Sound Transit has already budgeted over $100B to create a light rail system. As the various bus and ferry fleets attempt to electrify that number will go much higher. The process will take decades and while we wait the planet continues to warm at an ever faster pace. Zoom is here and now. In fact, we’ve already made the switch. We don’t need to make any radical societal shift. The trick is simply not to switch back to a mindset of commuting by any mode of travel.
Speaking of which, there is a significant group of people with disabilities who will never enjoy commuting. For them, remote options are more than just a convenience. In many instances, remote work is essential for people with disabilities and should be seen as essential an accommodation as ramps for those in wheelchairs.
Obviously, many people do need to use transit and we should aggressively work to electrify those options as quickly as possible. But ignoring the low hanging fruit of remote work seems misguided. Providing businesses and governments incentives to continue offering remote work options is several orders of magnitude less expensive than providing transit capacity for the millions of workers who would actually prefer working from home.
Summary
PSCAA performs important work for the four counties. This meeting was well-run and provided meaningful community outreach.

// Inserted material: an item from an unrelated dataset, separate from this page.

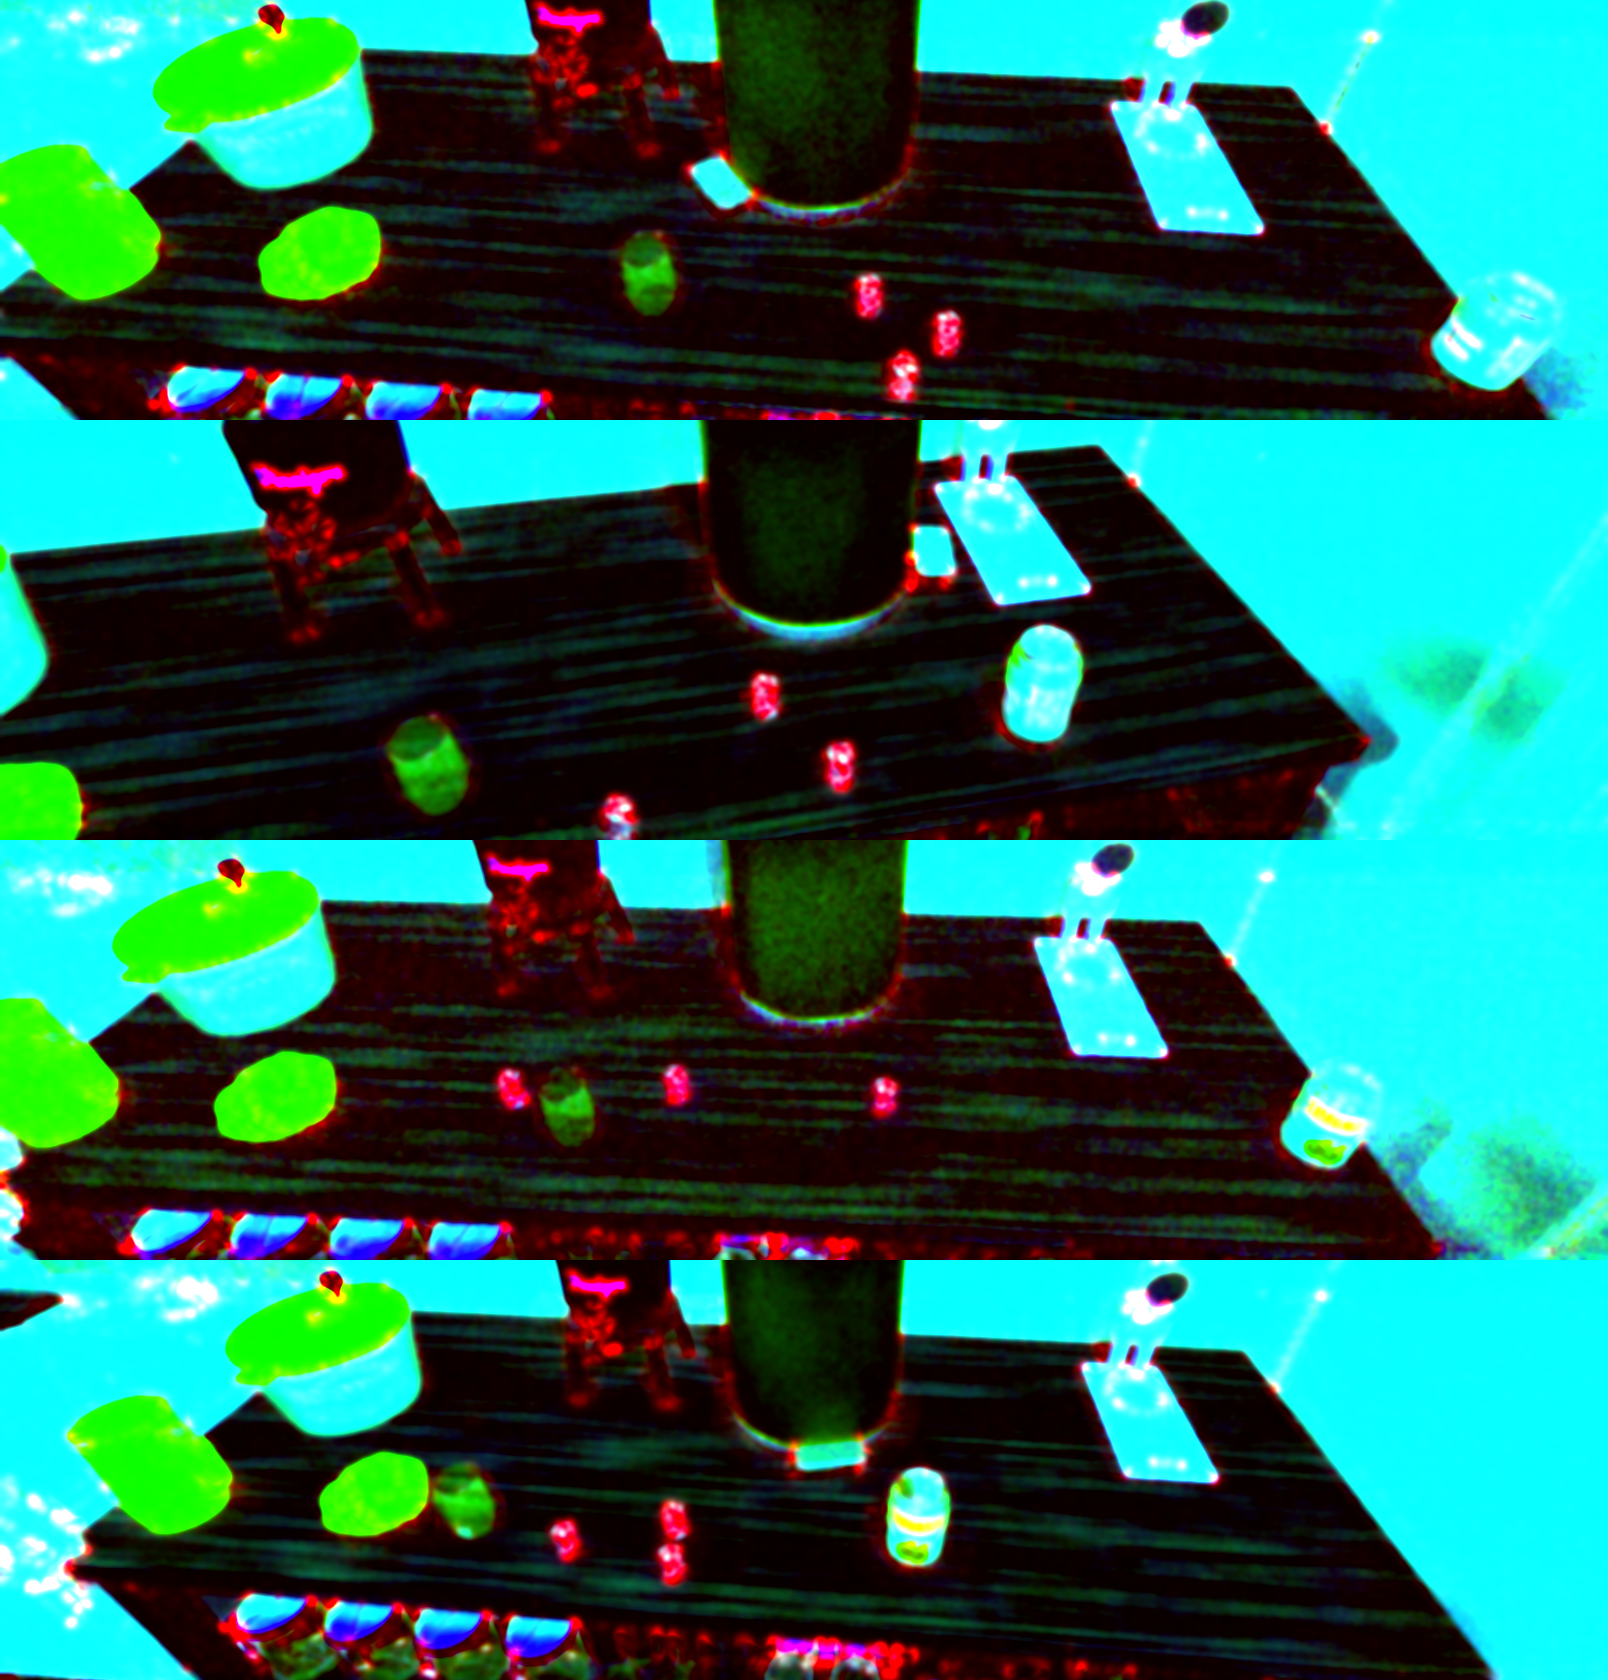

However, it also highlighted two intrinsic problems with the agency: their mandate, which excludes aviation emissions, and a bias towards conventional thinking. Both hinder progress for the region in general and airport communities in particular.
The urgency of the moment is too great. We therefore make the following recommendations:
- In order to reach the goals of the HEAL Act, PSCAA must find ways to incorporate longitudinal, neighbourhood-level sampling of aviation pollution for the airport communities–whether or not that work is within their current regulatory portfolio. Those high diverse communities can never achieve environmental justice if their pollution is not measured and evaluated exactly the same as every other area and form of pollutants.
- PSCAA can use their strong regional voice to communicate and to advocate for remote work as a key strategy for improving air quality and slowing climate change–in addition to providing improved equity for people with disabilities.